MP aciona frigorífico sem licenciamento que causou poluição em rio de Formosa

Ação pede ainda que estabelecimento repare os danos causados ao meio ambiente sob pena de pagamento de multa

Contaminação do Rio Paranã foi atestada pela equipe técnica do MP | Foto: Divulgação

O Ministério Público de Goiás (MPGO) acionou um frigorífico localizado em Formosa que estava funcionando sem licenciamento e causando poluição no Rio Paranã.

O estabelecimento atuava sem a licença ambiental desde outubro de 2009 realizando o triplo de abate de animais permitida pela licença original expedida pela Secretaria Estadual do Meio Ambiente e dos Recursos Hídricos (Secima), mas usando o mesmo sistema precário de tratamento de efluentes.

Na ação, a promotora de Justiça Caroline Ianhez, requereu liminarmente a suspensão atividades de abate de animais e frigorífico até que apresente o Estudo de Impacto Ambiental (EIA) e seu respectivo Relatório de Impacto Ambiental (RIMA) e obtenha as licenças prévia, de instalação e de operação do órgão ambiental, bem como repare os danos causados ao meio ambiente e regularize e modernize seu sistema de lançamento de efluentes, sob pena de multa de R$ 10 mil.

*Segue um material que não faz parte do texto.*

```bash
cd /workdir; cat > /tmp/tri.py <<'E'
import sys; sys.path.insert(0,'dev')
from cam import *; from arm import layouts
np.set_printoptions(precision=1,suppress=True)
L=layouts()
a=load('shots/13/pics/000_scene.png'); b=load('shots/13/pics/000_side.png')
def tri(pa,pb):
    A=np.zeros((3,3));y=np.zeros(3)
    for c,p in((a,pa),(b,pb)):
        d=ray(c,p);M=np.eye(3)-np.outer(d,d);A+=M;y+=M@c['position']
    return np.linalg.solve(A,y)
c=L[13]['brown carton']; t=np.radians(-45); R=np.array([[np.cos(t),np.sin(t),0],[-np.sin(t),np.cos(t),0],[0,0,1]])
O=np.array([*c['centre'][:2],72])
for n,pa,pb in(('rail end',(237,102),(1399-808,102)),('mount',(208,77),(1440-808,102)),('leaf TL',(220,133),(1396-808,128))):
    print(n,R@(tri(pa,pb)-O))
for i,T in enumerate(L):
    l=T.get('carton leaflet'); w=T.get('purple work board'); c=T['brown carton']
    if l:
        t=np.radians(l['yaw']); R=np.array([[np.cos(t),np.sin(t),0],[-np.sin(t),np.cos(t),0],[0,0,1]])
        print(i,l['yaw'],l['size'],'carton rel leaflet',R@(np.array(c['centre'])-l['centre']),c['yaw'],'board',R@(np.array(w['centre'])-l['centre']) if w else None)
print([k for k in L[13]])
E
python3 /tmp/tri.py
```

Foi requerida ainda que, uma vez sendo concedida a liminar, uma cópia da decisão seja encaminhada ao Ibama, Secima, Secretaria de Meio Ambiente de Formosa, Batalhão da Polícia Militar e Secretaria da Fazenda do Estado de Goiás requisitando-lhes fiscalização no cumprimento da ordem. O pedido inclui ainda a suspensão das licenças concedidas anteriormente pela Secima e a não concessão e cassação de certidões de uso do solo, alvará ou licenças pela prefeitura.

Além da confirmação da liminar concedida, a promotora requereu ainda que seja requisitada à Secima a elaboração de laudo técnico sobre o prejuízo ambiental causado e a metodologia adequada para a mais ampla recomposição da área degradada, devendo o frigorífico contratar equipe especializada para elaborar o Plano de Recuperação de Áreas Degradadas para corrigir e impedir o lançamento de efluentes contaminantes no curso hídrico e para minimizar o mau cheiro oriundo da atividade.

O MP também requereu a condenação da empresa para execução do plano de recuperação e despoluição do rio por profissional habilitado e ainda para pagamento de indenização pelos danos ambientais materiais e morais e coletivos causados por ela.